Aldus gewezen door jhr. mr. A.W. Beelaerts van Blokland, voorzitter, met bijstand van mr. M. Boender-Radder als griffier op 5 november 2013.

griffier                                                                         voorzitter

 

 

 

 

Deze beslissing is in afschrift op 6 november 2013 per aangetekende post verzonden aan:

- klagers

- verweerder

- de deken van de Orde van Advocaten in het arrondissement Rotterdam.

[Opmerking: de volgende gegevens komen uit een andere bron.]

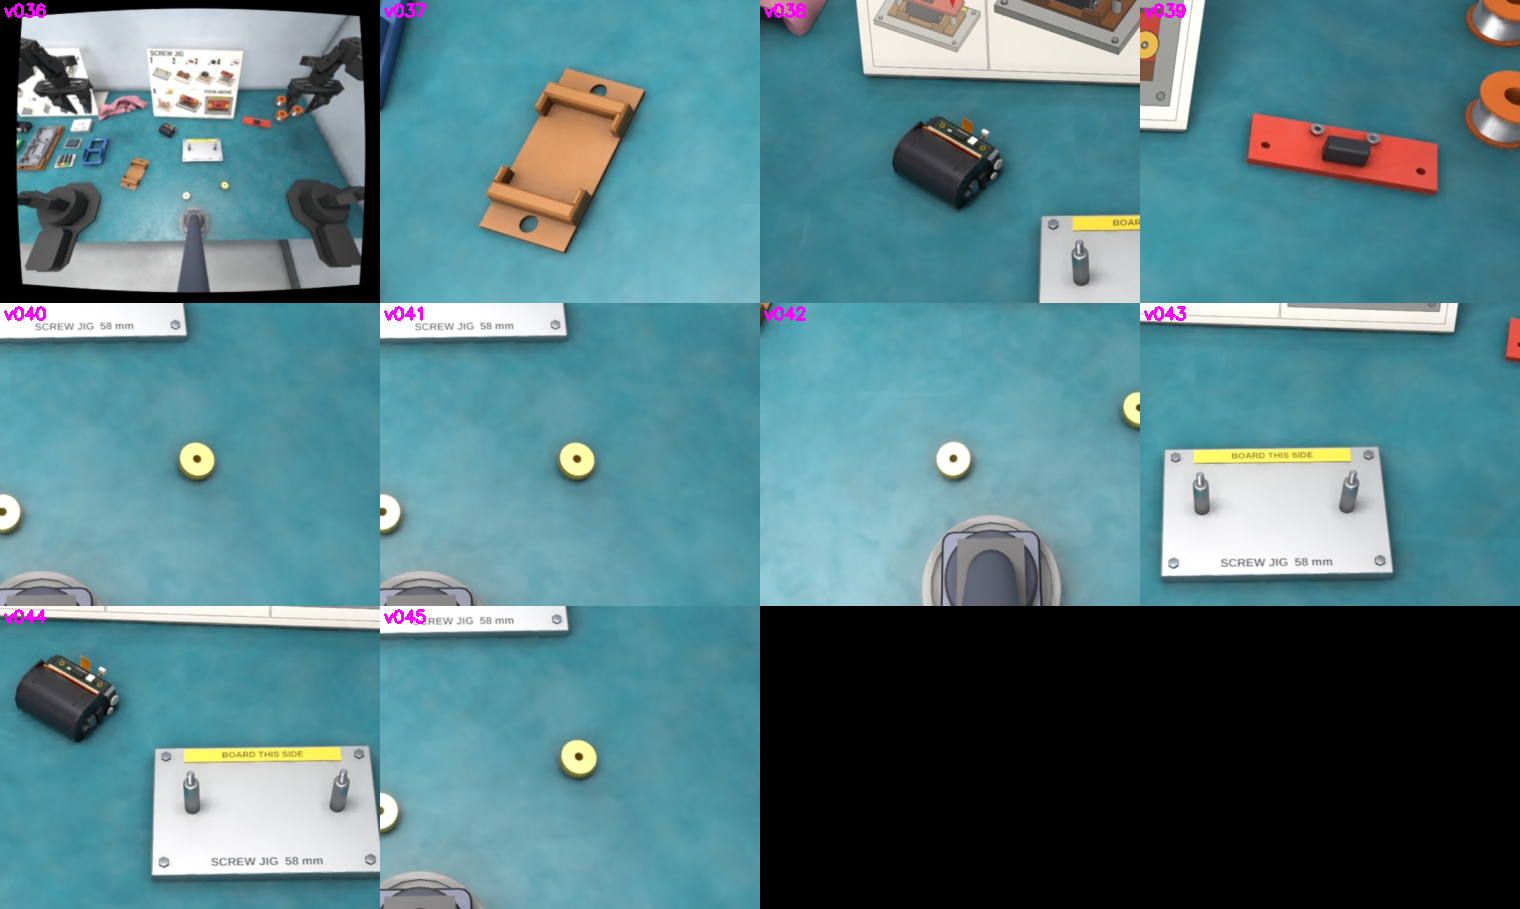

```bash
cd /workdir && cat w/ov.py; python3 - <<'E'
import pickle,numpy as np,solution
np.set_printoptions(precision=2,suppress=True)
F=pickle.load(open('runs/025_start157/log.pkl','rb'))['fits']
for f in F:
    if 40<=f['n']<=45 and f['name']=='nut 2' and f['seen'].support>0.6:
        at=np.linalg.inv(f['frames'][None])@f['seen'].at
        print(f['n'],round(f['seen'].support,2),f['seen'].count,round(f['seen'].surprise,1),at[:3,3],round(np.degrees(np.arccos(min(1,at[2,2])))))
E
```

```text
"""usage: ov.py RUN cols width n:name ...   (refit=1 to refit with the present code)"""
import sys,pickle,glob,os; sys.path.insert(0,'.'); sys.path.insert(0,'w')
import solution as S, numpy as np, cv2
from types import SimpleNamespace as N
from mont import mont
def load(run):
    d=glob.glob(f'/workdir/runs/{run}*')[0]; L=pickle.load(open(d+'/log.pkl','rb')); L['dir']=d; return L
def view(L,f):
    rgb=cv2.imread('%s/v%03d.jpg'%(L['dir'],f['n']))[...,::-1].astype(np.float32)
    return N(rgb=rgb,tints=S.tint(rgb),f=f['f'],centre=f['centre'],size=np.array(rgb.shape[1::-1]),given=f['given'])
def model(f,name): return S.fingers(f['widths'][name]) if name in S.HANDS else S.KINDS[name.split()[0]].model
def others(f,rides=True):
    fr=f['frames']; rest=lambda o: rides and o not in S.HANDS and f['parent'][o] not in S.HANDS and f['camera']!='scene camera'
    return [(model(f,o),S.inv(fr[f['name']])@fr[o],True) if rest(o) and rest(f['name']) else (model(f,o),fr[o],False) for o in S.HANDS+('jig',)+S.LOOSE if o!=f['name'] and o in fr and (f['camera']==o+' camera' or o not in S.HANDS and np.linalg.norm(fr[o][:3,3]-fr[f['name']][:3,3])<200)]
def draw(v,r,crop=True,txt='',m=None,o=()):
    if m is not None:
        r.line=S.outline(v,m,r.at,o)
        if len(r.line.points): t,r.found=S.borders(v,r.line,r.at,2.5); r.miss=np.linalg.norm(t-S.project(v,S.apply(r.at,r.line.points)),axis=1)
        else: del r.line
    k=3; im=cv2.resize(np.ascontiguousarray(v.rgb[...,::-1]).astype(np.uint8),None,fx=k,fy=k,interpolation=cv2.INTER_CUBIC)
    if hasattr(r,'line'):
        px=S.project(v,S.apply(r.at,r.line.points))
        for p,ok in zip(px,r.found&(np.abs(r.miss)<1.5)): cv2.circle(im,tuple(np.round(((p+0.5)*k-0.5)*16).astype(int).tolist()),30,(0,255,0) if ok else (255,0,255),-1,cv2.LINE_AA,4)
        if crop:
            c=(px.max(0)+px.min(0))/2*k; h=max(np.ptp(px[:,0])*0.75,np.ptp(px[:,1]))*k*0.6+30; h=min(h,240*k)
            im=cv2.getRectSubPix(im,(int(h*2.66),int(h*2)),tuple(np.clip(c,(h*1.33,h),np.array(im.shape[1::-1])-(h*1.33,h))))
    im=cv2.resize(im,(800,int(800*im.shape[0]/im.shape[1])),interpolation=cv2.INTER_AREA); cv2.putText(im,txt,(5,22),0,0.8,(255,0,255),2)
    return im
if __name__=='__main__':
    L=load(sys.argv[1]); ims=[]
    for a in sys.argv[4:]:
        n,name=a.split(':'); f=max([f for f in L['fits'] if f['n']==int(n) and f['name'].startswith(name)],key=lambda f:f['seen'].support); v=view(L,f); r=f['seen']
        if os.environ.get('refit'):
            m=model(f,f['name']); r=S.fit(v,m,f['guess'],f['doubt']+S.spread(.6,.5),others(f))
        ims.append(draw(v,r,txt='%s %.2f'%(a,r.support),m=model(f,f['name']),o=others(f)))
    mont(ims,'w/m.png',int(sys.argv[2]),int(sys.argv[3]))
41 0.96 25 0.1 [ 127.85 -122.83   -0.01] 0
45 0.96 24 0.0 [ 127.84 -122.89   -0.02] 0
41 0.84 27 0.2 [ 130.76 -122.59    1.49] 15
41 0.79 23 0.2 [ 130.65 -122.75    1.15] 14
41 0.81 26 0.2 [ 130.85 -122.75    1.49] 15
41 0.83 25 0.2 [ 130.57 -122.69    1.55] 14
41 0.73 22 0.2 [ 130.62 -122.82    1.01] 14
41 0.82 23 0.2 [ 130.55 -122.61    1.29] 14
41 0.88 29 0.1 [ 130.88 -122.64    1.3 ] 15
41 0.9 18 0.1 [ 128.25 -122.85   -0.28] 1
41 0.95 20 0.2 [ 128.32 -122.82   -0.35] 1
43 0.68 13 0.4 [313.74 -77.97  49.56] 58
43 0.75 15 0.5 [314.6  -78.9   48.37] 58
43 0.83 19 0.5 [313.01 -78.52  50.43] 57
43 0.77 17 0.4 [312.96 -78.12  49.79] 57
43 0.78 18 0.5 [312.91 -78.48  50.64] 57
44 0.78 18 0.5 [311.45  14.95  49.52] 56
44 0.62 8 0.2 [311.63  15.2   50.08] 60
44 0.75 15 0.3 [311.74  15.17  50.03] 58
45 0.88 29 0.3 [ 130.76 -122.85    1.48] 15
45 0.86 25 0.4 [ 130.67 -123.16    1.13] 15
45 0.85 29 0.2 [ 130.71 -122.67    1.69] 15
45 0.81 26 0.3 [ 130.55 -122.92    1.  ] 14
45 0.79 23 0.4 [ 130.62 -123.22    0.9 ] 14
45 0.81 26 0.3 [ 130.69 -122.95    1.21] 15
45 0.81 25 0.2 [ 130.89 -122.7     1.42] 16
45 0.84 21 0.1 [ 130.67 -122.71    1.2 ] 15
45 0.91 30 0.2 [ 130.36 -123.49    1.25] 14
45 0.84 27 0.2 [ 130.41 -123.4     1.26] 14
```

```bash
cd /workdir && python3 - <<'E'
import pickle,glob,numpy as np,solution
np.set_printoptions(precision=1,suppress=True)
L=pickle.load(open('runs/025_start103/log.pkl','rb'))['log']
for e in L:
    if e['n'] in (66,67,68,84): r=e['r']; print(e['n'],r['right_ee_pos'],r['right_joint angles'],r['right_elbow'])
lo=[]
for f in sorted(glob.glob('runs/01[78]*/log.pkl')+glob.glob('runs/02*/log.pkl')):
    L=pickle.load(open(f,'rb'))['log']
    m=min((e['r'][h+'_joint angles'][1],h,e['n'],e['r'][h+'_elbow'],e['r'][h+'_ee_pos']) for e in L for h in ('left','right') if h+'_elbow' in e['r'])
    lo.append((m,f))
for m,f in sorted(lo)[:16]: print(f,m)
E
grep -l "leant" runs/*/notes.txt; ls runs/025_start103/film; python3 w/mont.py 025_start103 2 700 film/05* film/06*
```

Ingevolge artikel 46h van de Advocatenwet kunnen klagers en de deken van de Orde van Advocaten in het arrondissement Rotterdam binnen veertien dagen na verzending van het afschrift van deze beslissing schriftelijk verzet doen bij de Raad van Discipline in het ressort ‘s-Gravenhage, Postbus 85850, 2508 CN ’s-Gravenhage (faxnummer: 070-350 10 24). Het verzet wordt ingesteld door middel van indiening van een verzetschrift (in tweevoud), waarin de gronden van het verzet voorzien van een motivering worden omschreven. De termijn van 14 dagen begint op de dag volgend op die van verzending van de beslissing. Uiterlijk op de veertiende dag van die termijn moet het verzetschrift derhalve ontvangen zijn op de griffie van de Raad van Discipline. Verlenging van de termijn van 14 dagen is niet moge¬lijk.